EFFICIENT DISCOVERY OF FUNCTIONAL AND APPROXIMATE DEPENDENCIES G PARTITION
In this paper, the author gave a new approach to find FDs, with partitioning the sets of rows with respect to their attribute values. These partitioning will inturn make us easy and very efficient to work with it and the rows also can be identified easily. The efficient in practice is a new algorithm which is been used in these experiments. By this algorithm, the author shown that the running time is been increased in the several orders of magnitude over the previously published result and also the author said that these algorithm will be applicable also for a larger databases.

TANE: AN EFFICIENT ALGORITHM FOR DISCOVERY FUNCTIONAL AND APPROXIMATE DEPENDENCIES
In this paper, the author defines about the discovery of FDs, which uses an important database analysis technique called TANE, an efficient algorithm for finding FD’s from large database. TANE is an algorithm which is based on partitioning or splitting the rows that will inturn decide the validity of the FD’s. This will make easier and an efficient way while the same thing dealing with FDs. In this paper, the experimental result shows that the algorithm TANE is fast interms of practice. For a bench mark DB the running times are improved by several magnitudes among the previous works. The algorithm which was defined is also useful in the case of larger datasets.

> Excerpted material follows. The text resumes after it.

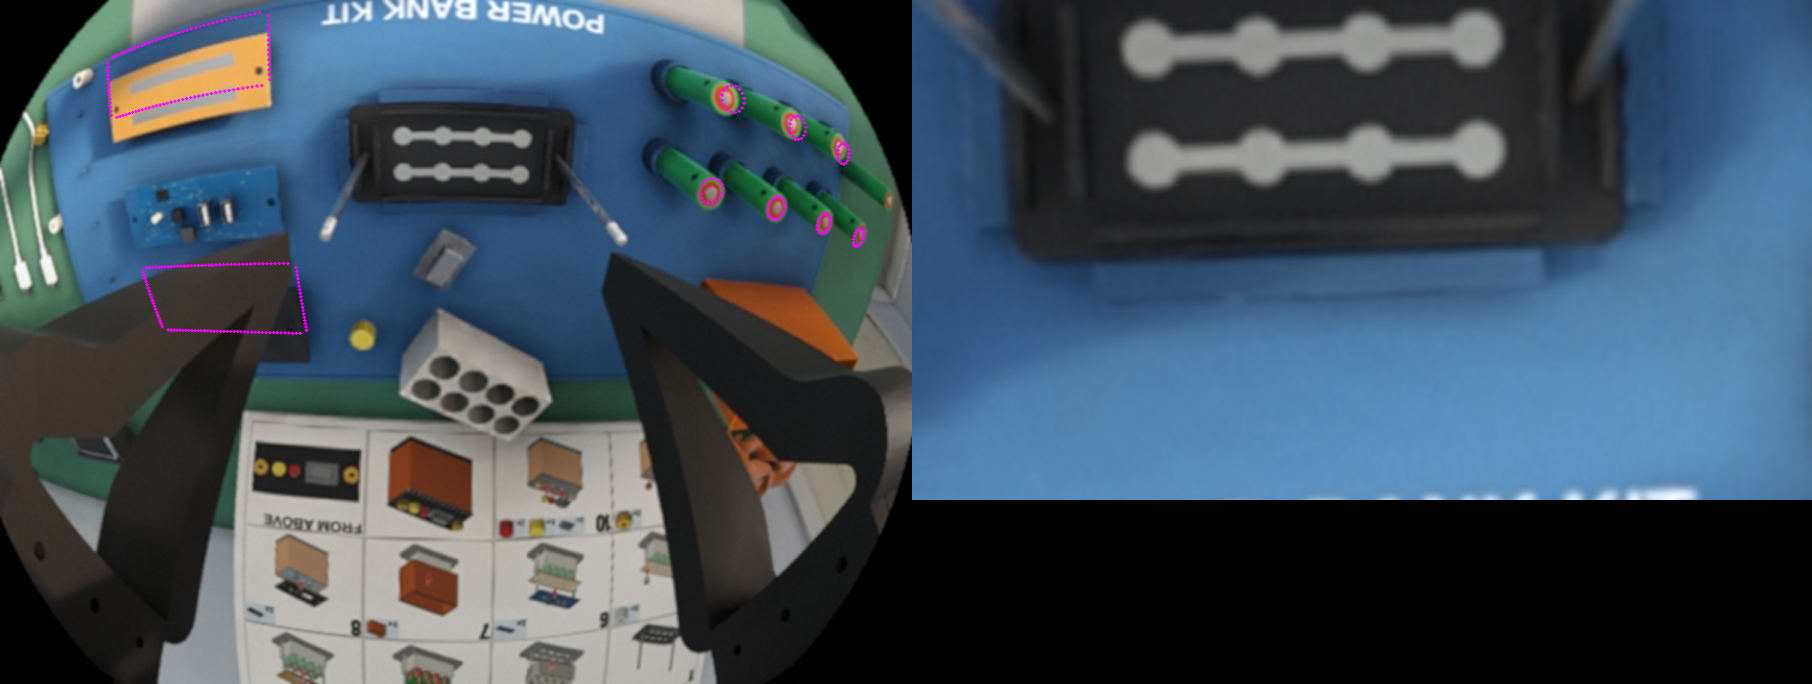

MINING FUNCTIONAL DEPENDENCIES FROM DATA
In this paper, the author proposes an efficient rule discovery algorithm called FD-Mine which is used for mining functional dependencies from data. The author identified the equivalence among the attributes by using Armstrong’s axioms for FDs that is used to decrease the size of the dataset and the number of FDs to be checked. The author initially described four effective pruning rules which inturn reduces the size of space allocated to search i.e., search space. The number of FDs that is to be verified is decreased by skipping the search for FDs that are implied logically by FDs which is been discovered already. The author also presented the FD-Mine algorithm that incorporates the four pruning rules to the mining process. The FD-Mine algorithm described in this paper, shows that the pruning does not inturn will loss the useful information. In this paper, the author put forth the future work can also done to extend the FD-Mine algorithm inorder to discover other data dependencies like multi-valued dependencies and conditional dependencies . And the FD-Mine approach may be applied to the data cleaning phase of datamining, inturn to reduce the size of a relation without losing any useful information.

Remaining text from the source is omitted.